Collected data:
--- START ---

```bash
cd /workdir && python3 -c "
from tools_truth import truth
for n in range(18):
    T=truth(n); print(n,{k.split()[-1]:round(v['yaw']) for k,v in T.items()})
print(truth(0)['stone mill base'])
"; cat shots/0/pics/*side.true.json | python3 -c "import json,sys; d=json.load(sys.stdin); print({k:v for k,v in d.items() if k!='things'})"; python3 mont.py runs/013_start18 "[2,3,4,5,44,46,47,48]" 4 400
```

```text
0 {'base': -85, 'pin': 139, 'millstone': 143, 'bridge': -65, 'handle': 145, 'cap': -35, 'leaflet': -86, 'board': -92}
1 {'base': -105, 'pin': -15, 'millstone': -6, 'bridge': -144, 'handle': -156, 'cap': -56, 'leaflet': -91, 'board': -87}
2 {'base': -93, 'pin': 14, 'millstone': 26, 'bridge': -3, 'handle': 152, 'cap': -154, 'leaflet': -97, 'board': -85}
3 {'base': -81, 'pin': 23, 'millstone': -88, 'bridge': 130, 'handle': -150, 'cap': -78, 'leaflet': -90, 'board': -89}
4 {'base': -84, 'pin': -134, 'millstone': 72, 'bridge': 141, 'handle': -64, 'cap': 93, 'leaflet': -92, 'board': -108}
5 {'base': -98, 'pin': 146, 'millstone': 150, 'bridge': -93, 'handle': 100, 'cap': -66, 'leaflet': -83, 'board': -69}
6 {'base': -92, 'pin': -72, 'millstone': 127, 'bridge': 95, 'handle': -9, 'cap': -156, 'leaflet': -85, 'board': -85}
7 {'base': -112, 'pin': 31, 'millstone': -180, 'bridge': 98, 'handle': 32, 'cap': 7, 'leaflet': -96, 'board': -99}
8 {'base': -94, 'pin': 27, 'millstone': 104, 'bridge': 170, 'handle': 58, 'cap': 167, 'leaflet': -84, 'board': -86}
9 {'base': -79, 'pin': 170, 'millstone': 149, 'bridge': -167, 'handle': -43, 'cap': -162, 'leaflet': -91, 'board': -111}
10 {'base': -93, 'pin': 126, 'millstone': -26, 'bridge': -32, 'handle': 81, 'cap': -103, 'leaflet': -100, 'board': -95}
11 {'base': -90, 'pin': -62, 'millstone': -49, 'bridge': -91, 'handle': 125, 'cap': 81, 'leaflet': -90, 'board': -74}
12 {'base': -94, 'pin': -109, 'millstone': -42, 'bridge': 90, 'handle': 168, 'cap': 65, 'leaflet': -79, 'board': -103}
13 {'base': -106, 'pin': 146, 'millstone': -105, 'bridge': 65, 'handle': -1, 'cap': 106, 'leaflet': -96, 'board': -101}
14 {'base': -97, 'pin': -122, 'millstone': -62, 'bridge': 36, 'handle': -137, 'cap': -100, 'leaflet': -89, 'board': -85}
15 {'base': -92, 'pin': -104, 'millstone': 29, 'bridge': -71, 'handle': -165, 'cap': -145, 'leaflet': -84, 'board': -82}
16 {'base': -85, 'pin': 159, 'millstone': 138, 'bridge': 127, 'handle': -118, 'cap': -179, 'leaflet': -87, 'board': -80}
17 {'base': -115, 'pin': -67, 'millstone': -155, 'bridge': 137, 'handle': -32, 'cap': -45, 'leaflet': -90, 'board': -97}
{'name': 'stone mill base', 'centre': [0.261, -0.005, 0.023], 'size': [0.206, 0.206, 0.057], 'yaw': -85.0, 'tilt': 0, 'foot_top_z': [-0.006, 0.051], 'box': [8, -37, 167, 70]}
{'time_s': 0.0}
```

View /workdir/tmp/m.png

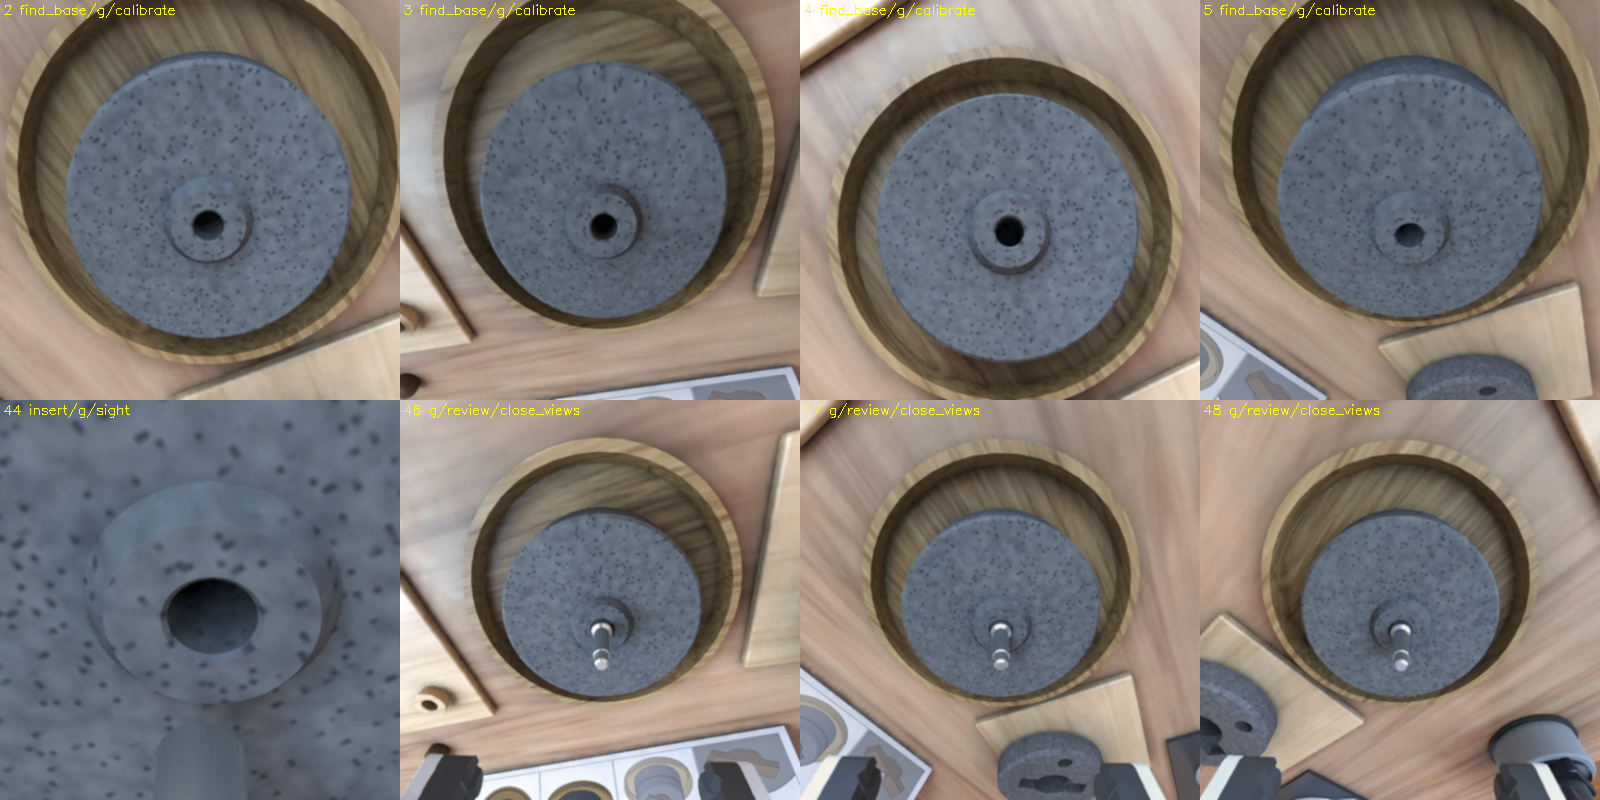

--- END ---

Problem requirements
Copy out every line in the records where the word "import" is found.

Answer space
from tools_truth import truth
"; cat shots/0/pics/*side.true.json | python3 -c "import json,sys; d=json.load(sys.stdin); print({k:v for k,v in d.items() if k!='things'})"; python3 mont.py runs/013_start18 "[2,3,4,5,44,46,47,48]" 4 400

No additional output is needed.